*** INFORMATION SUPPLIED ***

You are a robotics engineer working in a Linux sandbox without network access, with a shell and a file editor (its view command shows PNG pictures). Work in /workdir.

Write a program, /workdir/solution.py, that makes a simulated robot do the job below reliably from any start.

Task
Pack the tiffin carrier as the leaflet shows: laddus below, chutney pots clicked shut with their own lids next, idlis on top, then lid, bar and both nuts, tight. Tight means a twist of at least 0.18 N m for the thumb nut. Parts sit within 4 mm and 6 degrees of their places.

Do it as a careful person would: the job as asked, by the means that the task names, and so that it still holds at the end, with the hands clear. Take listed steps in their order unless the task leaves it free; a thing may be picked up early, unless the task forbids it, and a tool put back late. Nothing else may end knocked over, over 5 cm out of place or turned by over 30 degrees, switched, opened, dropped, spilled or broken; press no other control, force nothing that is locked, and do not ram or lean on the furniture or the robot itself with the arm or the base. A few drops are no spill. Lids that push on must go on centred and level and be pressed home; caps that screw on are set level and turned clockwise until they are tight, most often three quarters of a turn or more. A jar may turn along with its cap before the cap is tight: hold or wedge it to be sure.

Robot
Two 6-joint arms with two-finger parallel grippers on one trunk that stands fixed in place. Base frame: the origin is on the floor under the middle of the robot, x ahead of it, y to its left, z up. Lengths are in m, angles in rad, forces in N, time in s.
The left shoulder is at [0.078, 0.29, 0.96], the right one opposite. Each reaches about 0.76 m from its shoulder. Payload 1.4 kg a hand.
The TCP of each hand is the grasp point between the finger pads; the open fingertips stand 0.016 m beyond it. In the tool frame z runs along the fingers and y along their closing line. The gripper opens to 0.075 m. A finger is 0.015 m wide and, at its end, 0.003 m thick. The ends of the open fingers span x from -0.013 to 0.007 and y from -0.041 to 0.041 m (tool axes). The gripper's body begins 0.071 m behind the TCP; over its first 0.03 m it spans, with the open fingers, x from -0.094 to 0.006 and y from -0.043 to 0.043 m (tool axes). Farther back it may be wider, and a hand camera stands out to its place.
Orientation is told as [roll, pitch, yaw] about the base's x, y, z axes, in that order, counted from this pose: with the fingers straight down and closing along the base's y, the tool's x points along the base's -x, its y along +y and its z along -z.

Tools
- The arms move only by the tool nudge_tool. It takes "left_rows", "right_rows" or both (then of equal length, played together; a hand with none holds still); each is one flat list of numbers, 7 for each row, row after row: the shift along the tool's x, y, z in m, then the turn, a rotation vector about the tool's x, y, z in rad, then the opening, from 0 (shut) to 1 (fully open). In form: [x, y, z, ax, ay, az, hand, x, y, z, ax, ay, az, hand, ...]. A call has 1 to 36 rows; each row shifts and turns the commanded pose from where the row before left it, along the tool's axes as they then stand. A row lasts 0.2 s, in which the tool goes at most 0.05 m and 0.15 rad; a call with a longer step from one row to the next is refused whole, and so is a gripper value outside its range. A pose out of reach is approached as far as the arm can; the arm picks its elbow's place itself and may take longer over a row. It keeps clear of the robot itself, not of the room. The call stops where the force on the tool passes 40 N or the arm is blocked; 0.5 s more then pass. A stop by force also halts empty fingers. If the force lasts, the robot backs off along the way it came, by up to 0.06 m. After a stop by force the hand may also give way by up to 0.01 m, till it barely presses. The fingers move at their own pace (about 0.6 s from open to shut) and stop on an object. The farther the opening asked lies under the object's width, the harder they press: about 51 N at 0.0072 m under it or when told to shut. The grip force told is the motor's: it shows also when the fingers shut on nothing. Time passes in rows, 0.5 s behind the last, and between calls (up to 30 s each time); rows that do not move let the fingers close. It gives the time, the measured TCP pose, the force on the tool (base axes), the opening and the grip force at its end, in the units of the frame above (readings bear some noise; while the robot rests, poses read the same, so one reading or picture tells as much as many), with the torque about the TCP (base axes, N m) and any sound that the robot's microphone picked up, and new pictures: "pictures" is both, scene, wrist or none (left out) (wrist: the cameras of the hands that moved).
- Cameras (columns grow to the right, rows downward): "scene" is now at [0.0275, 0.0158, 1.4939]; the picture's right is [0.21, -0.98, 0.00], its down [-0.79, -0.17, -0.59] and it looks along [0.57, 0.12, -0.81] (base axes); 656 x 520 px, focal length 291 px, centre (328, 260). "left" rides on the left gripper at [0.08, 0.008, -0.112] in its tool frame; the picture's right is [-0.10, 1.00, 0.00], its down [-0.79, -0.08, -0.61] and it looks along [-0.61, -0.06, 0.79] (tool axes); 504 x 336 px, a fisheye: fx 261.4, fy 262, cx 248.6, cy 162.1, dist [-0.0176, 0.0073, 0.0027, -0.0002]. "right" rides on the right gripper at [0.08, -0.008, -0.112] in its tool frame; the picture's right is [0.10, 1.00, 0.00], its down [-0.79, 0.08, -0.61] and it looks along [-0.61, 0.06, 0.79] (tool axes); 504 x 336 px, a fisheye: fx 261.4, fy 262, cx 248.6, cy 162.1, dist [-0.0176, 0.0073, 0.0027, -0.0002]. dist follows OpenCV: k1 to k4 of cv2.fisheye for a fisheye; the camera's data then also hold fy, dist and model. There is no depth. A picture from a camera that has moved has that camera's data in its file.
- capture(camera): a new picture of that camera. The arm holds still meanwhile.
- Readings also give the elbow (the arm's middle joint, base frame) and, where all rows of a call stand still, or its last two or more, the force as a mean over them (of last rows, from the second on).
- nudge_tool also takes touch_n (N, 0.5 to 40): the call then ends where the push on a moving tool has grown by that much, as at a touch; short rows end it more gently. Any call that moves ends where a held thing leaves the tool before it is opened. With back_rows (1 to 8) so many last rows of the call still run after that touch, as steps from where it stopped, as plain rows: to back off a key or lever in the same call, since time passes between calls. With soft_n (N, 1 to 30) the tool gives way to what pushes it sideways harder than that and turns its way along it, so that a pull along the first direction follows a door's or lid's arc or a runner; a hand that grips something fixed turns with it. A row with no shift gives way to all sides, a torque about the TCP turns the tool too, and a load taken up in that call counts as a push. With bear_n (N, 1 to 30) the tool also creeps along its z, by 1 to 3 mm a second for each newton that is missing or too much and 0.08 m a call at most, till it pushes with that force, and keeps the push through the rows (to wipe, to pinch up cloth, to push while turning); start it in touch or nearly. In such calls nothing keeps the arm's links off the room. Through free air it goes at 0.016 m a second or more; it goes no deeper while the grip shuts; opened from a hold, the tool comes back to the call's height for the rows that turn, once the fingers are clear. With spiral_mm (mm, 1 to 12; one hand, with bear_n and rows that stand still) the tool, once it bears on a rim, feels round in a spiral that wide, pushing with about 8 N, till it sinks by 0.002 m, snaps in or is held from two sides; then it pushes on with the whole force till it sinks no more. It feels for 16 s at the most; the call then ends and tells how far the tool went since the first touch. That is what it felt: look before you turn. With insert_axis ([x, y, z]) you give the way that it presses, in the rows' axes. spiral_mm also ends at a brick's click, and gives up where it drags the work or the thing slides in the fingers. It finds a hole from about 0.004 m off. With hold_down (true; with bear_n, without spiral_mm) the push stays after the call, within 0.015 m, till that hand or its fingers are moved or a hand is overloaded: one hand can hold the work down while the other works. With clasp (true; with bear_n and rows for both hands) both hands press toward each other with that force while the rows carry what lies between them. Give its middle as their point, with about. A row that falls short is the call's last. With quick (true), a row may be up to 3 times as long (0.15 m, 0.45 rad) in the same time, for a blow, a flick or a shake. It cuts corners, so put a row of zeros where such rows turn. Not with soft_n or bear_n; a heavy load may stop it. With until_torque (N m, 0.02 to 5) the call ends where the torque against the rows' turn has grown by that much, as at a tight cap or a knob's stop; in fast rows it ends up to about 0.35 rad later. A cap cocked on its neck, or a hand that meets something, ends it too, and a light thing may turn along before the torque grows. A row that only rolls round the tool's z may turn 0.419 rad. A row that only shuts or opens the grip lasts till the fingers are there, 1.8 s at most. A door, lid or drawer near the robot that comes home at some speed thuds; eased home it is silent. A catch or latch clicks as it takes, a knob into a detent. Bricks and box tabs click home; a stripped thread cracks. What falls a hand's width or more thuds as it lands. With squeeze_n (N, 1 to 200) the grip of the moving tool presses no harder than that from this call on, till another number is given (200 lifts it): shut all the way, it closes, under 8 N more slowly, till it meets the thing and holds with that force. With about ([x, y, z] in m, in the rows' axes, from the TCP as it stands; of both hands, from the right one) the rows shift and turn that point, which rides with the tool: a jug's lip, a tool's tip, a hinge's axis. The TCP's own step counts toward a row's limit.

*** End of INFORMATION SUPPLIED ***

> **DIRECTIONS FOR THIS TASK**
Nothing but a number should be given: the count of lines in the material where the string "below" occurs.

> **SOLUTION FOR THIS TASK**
2